At the top of the lineup, the Ultimate plan carries $250,000 in emergency medical coverage and $50,000 for trip cancellation, which gives you a sense of where Travelex Insurance Services aims its top tier. Below that sit Advantage and Essential, both narrower on the medical side ($50,000 and $25,000 respectively) but still covering the basics most travelers actually file claims on: a cancelled trip, an interrupted one, a delayed flight, lost or damaged baggage. The structure is easy to follow once you line the three up against each other, and Travelex Insurance Services keeps the comparison fairly honest about what drops off as you move down the price ladder. Emergency medical and dental sit in every tier, so the cheaper plan is not stripped of the protection a traveler abroad needs most.
What rounds out the picture are the add-ons. Cancel-for-any-reason is the one most shoppers hunt for, and the provider offers it as an optional upgrade alongside adventure-activity coverage and a pre-existing condition waiver that only applies if you buy early enough. That early-purchase string attached to the waiver is worth reading twice, because it is the kind of fine print that decides whether a claim gets paid. The provider is underwritten by Zurich American Insurance Company and run out of Omaha, which puts a recognizable carrier behind the policies instead of an unfamiliar name.
Beyond the comprehensive trio there are a few narrower products. Travel Med Go leans toward medical-only needs, while Flight Insure and Flight Insure Plus cover the air portion of a trip for people who do not want a full policy. I find that split useful, since a weekend domestic flyer and a month-long backpacker rarely need the same paperwork, and Travelex Insurance Services letting you buy down to a single concern keeps the cost sane.
Tools that outlast the purchase
The website does more than sell. An online quote calculator handles the front end, and once a policy is active there is a policy editor for making changes after the fact, a claims submission portal, and a travel alerts database that flags disruptions worth knowing about before departure. The "Travel On" mobile app manages the policy from a phone, and a section of "Smart Travels" articles supplies the usual explanatory reading on coverage and trip planning. None of it is flashy, but the pieces cover the full arc from quote to claim, which is more than a lot of insurers bother to build out for the customer they already sold.

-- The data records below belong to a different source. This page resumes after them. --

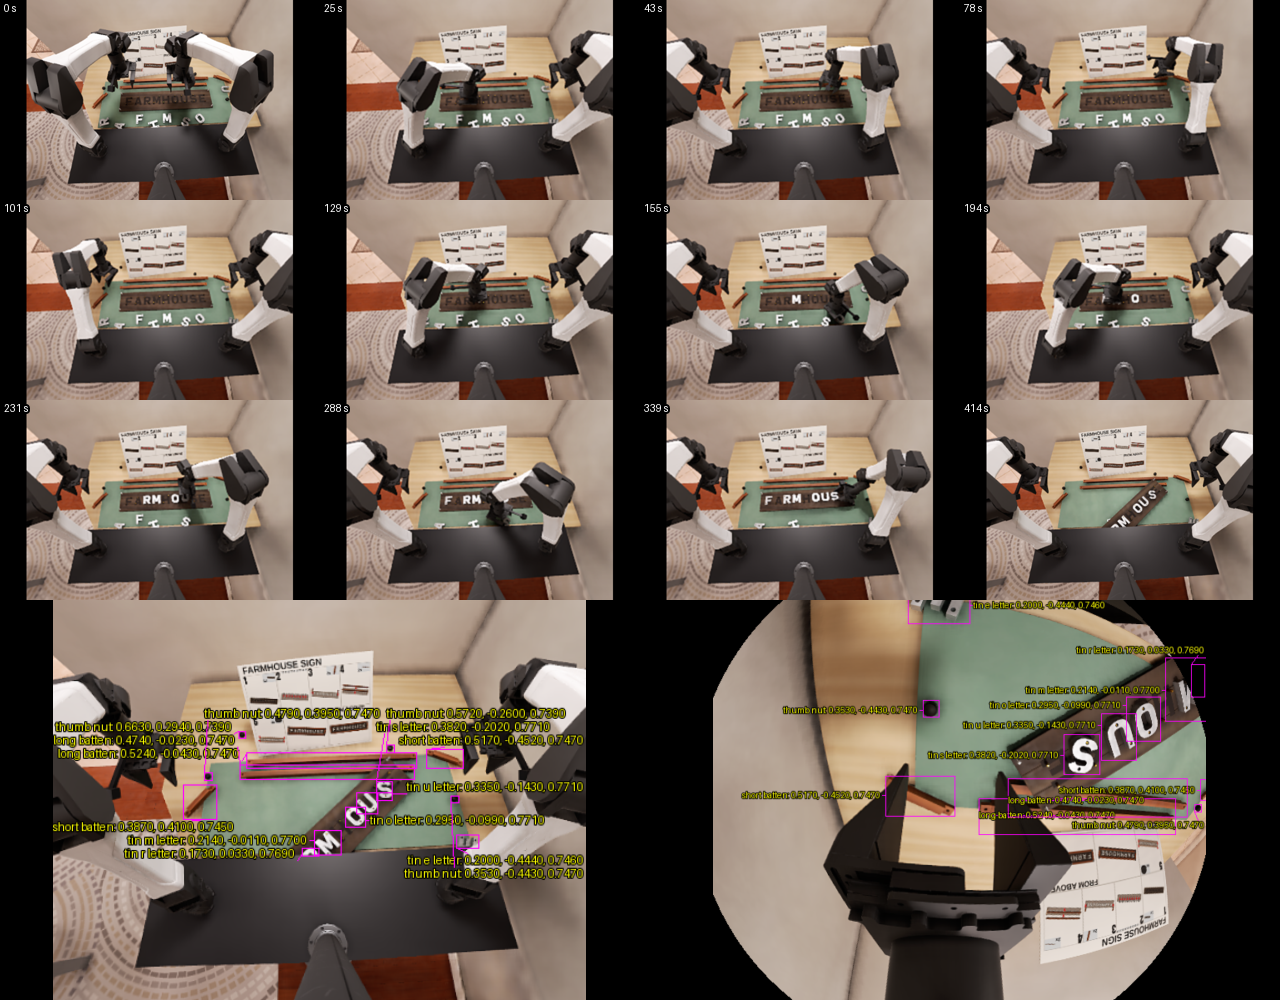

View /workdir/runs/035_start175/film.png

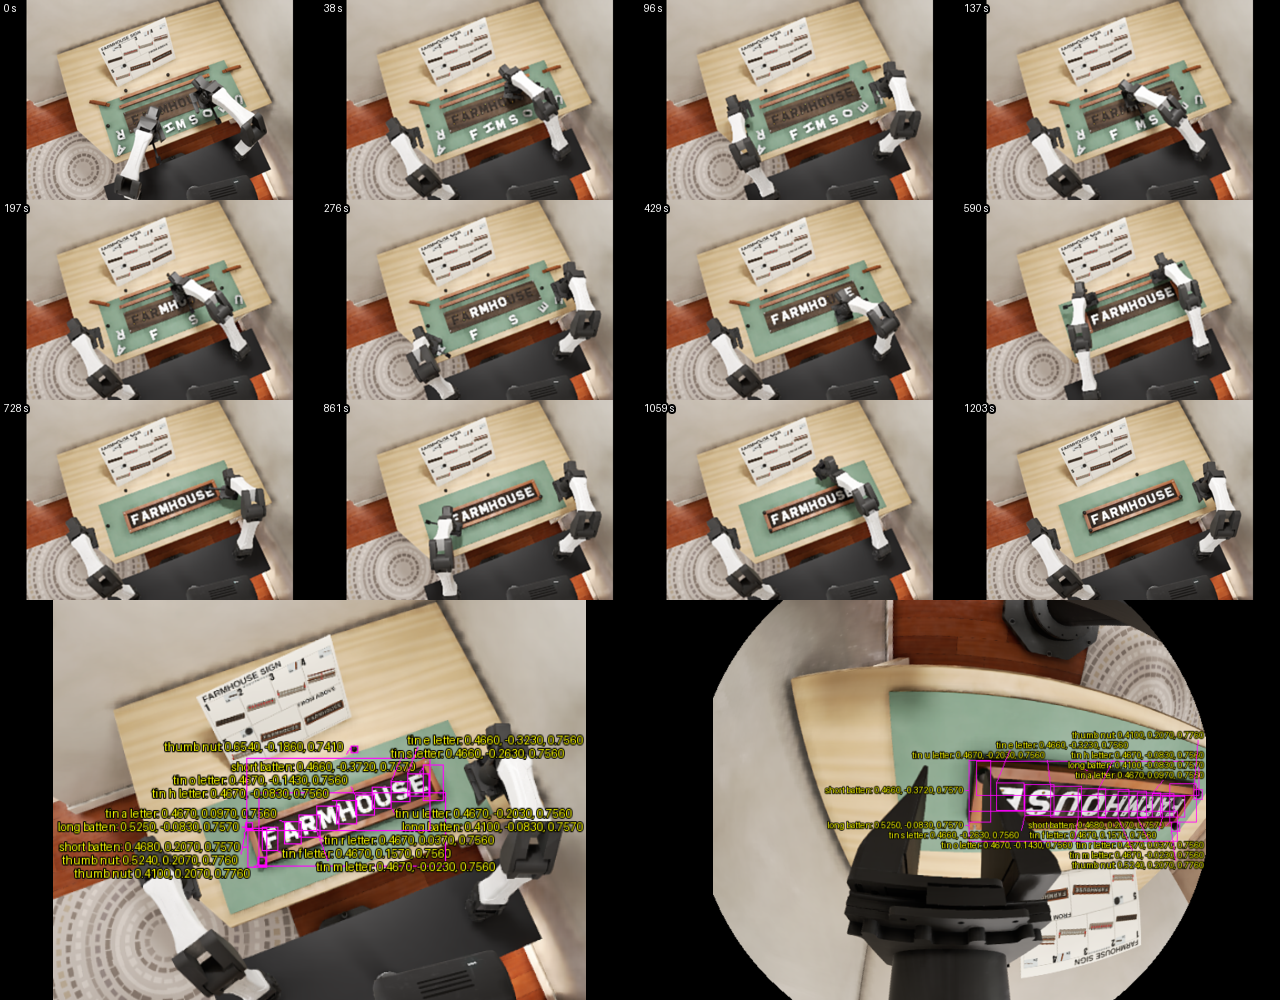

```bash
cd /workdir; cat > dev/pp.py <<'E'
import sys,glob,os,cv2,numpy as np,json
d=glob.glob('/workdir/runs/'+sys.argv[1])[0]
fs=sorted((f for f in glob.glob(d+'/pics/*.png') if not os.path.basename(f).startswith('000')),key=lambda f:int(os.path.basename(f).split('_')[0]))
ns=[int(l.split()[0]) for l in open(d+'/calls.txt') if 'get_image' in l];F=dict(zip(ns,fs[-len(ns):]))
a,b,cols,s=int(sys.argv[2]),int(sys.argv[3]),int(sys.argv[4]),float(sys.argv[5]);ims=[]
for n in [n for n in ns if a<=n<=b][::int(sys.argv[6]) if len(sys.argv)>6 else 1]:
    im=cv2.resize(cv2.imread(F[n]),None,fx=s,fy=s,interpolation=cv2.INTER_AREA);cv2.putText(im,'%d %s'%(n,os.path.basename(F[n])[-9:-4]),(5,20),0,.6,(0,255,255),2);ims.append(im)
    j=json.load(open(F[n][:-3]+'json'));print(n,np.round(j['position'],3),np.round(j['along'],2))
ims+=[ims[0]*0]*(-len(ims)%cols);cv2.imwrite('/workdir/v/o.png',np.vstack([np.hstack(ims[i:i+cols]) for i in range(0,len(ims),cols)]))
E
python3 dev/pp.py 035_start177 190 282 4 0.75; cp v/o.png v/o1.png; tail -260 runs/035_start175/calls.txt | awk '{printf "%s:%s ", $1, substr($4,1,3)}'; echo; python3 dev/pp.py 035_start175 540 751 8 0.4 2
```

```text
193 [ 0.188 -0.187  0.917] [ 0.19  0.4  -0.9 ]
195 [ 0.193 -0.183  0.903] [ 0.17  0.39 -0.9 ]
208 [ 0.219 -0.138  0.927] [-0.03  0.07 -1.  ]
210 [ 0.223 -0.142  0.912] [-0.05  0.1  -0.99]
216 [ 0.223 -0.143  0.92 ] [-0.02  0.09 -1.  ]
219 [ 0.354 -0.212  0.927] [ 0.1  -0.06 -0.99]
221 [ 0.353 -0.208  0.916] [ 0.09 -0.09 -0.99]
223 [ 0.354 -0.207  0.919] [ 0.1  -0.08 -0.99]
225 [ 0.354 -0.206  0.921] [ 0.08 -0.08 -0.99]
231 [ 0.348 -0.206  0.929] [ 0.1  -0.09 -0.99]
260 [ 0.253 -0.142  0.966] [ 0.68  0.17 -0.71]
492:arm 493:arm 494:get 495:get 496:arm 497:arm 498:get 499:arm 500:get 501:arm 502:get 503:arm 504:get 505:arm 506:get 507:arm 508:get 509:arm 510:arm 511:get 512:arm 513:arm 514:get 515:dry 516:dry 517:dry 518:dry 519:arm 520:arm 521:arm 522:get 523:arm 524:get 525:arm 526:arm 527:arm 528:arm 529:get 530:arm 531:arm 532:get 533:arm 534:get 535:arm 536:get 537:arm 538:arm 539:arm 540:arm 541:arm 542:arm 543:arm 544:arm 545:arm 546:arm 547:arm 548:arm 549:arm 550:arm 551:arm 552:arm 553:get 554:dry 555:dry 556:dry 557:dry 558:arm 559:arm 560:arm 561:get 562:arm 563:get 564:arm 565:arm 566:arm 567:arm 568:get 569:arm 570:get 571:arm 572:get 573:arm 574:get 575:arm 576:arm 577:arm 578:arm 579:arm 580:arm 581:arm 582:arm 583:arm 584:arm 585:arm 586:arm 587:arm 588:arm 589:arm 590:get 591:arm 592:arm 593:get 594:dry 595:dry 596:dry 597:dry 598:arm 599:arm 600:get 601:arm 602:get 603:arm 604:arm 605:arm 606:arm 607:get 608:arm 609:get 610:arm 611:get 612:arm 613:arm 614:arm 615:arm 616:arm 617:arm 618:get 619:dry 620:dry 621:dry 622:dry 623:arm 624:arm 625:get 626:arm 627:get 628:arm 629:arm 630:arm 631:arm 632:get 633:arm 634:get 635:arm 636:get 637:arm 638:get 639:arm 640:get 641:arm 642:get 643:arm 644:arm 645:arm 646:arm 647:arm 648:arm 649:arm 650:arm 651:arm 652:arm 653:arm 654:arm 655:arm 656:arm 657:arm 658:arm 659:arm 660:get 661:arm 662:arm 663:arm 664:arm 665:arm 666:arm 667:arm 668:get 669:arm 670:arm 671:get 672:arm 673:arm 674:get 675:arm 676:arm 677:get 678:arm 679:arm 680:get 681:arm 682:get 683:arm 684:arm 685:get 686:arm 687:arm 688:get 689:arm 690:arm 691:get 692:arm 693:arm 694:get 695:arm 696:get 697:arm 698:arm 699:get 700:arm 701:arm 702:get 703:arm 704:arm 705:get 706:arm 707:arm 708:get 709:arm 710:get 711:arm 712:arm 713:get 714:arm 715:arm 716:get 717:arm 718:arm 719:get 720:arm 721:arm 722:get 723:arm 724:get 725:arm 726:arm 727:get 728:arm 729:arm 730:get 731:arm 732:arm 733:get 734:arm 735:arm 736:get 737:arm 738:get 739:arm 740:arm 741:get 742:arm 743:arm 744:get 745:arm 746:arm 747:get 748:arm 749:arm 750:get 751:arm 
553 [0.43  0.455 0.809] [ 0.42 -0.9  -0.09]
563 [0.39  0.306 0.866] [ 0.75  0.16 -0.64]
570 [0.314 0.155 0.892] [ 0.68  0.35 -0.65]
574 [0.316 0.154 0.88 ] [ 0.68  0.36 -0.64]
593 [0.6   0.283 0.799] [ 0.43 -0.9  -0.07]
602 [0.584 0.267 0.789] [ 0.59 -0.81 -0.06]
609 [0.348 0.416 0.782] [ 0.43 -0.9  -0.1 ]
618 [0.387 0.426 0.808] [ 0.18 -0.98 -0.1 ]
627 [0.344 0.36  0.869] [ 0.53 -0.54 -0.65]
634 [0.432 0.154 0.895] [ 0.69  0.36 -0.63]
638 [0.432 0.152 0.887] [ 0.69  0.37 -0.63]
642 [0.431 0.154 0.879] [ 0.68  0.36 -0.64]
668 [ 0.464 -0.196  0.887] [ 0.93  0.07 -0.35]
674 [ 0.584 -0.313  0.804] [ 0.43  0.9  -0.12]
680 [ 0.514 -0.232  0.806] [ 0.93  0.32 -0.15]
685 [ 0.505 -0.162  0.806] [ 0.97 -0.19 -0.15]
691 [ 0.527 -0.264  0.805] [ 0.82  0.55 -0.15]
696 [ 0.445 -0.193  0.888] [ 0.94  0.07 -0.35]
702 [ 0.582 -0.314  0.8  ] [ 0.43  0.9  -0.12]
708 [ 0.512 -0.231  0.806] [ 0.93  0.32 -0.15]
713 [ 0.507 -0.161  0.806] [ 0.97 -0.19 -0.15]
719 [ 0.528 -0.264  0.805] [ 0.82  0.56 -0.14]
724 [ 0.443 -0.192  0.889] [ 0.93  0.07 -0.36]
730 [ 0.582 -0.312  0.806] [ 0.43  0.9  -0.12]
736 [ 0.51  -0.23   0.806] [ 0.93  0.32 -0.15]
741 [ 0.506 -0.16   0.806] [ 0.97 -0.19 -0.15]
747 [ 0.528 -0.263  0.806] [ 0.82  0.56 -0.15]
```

Travelex Insurance Services also runs a partner portal at a separate subdomain aimed at travel agents and affiliates, suggesting that a good chunk of the business flows through agencies rather than direct sign-ups. Round-the-clock emergency assistance coordination is part of the package too, the sort of thing you hope never to test but want in place when a trip goes sideways in another country. The audience is broad: families, business travelers, adventure seekers, domestic and international alike.
Contact information is about as plain as it gets. A toll-free phone line, a mailing address on North 96th Street in Omaha, and weekday hours from 8 to 7 Central are all posted openly, so reaching a human is not a scavenger hunt. For an insurer, that openness is more useful than it sounds, because the moment you need them is usually the moment something has already gone wrong.
On reputation, the read is mixed but leans positive. Travelex Insurance Services holds roughly four stars across more than 1,100 Trustpilot reviews, with another 500-plus reviews logged at ConsumerAffairs, so there is a real volume of customer feedback to weigh rather than a handful of cherry-picked testimonials. Squaremouth, the comparison marketplace, consistently ranks Travelex Insurance Services near the top for customer satisfaction, and MoneyGeek scored it 88 out of 100 overall while handing it a near-perfect 99 for customer service against a field of thirteen insurers. US News has folded it into its carrier comparisons as well.
The counterweight comes from the BBB profile out of Omaha, where recurring complaints cluster around slow claims response and communication gaps. That pattern is common in the travel insurance trade, but it is the exact friction point a buyer cares about, because a generous coverage table means little if the payout drags. Set the strong service scores from Squaremouth and MoneyGeek next to those BBB grievances and you get a fuller, less tidy picture than any single rating gives.
Pricing tiers, optional waivers, a working set of self-service tools, and a major underwriter form the core of what Travelex Insurance Services puts in front of a shopper. The early-purchase requirement on the pre-existing waiver and the claims-speed complaints are the two details that deserve a careful read before buying a policy from Travelex Insurance Services.